Горошко: Преподавание не успевает за реалиями. Та же журналистика, там быстро и безнадежно устаревают предметы. Студентов бы учить отличать фейковую информацию от реальной. Но как? Если преподаватель даже слова такого не знает, он работал в ньюзрумах 70-х годов прошлого столетия.
Прежде чем готовить студента, приди на фабрику или в редакцию, спроси: "Какими навыками должен обладать специалист, который вам подойдет?" Послушай все, что тебе скажут. Не должно быть образование оторвано от практики. Но в законе ни слова об этом.
И, к сожалению, у нас очень много морально устаревших специальностей, которые вообще не нужны. Государство продолжает обучать заведомо безработных людей. Только потому, что эта специальность есть в квалификационном реестре.
Рубин: А создать новую специальность? Нужны годы хождения по всем кругам ада госмашины. В Германии я специально спрашивал, сколько нужно времени, чтобы создать новую специальность. Три месяца! Максимум. Они изучают мехатронику. У нас нет такого еще. Кстати, в Европе кто следит за тенденциями? За тем, какие специальности необходимы на рынке сейчас? Торговая палата. А у нас чем занимается Торговая палата? Никто не знает.
– Как быть с этим: "Запихну ребенка в престижный вуз и неважно, есть ли у него способности"?
Горошко: Да, это псевдопрестижность. В Харькове непременно ребенка нужно всунуть в медицинский или юридический. Самые коррумпированные вузы. А ведь обе профессии призваны лечить общество.

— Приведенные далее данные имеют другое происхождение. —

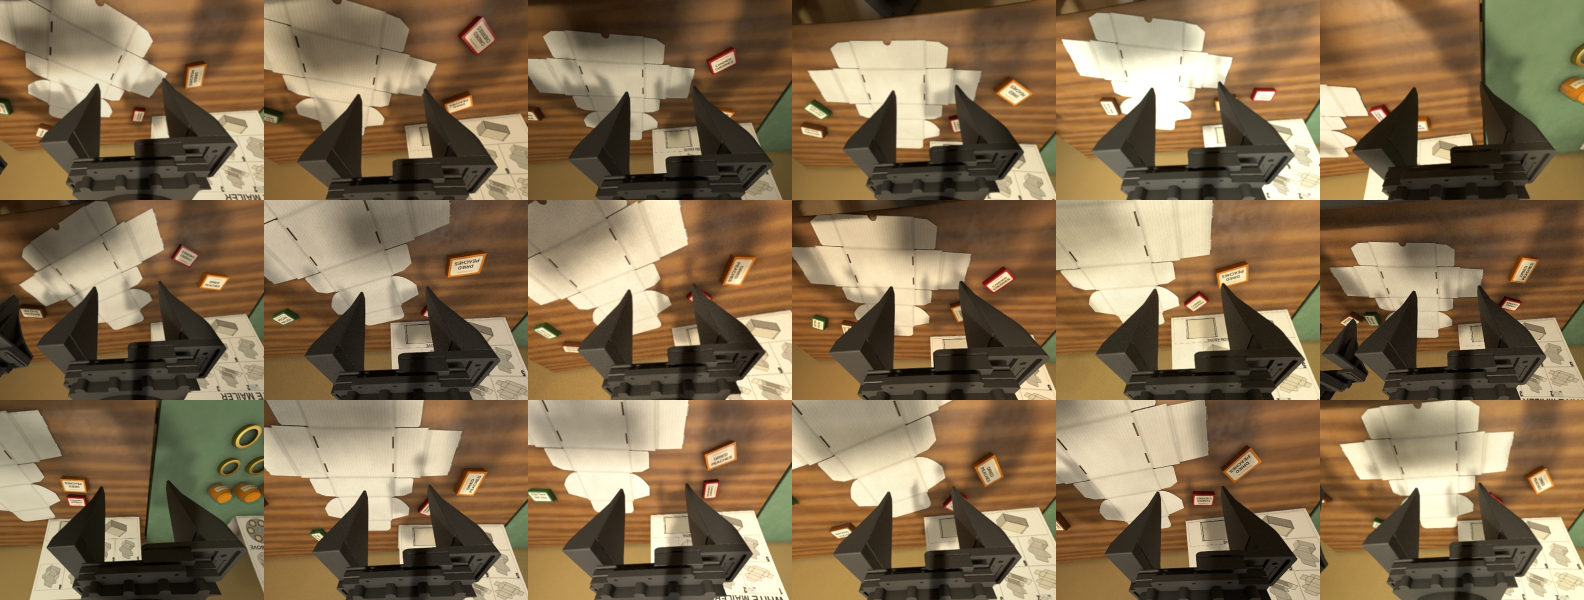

Рубин: А суют туда почему? Потому что дальше в этих профессиях, а точнее на местах и должностях, можно заработать. Взятками прежде всего. Особенно в юриспруденции. Но сейчас, я надеюсь, приоритеты будут меняться, ценности будут меняться, жизнь поменяется. Быть судьей перестанет означать – быть миллионером. Люди будут идти в профессию по призванию, а не по каким-то другим причинам. И все станет на свои места.
Горошко: Отношение общества к образованию нужно лечить. Институт образования – этот один из ключевых институтов общества. Изменится он – изменятся все остальные институты: семьи, политики, экономики.
– Давайте подведем итоги. Новый закон о высшем образовании – это?
Горошко: Безусловно – это шаг вперед. Будет ли это бюрократический проект или европейская модель, покажет время. И люди. Многое зависит от людей. От студентов, родителей, преподавателей. Думаю, за последний год в сознании украинцев многое изменилось. Я очень надеюсь, новый закон не получит статус хорошей идеи местного разлива, с традиционным колоритом в виде коррупции.
Рубин: Хороший закон. Но не идеальный. Он является базисом того, что может дальше развиваться. Дальше будут, я надеюсь, всякие подзаконные акты, которые станут доводить новшества до ума. Это будут тяжелые роды нового образования. Главное – закон полностью меняет психологию управления учебным заведением. Если это сработает, все получится. Начнется здоровая конкуренция между высшими учебными заведениями. По принципу: учи хорошо, зарабатывай, инвестируй, стремись быть лучшим вузом в Европе.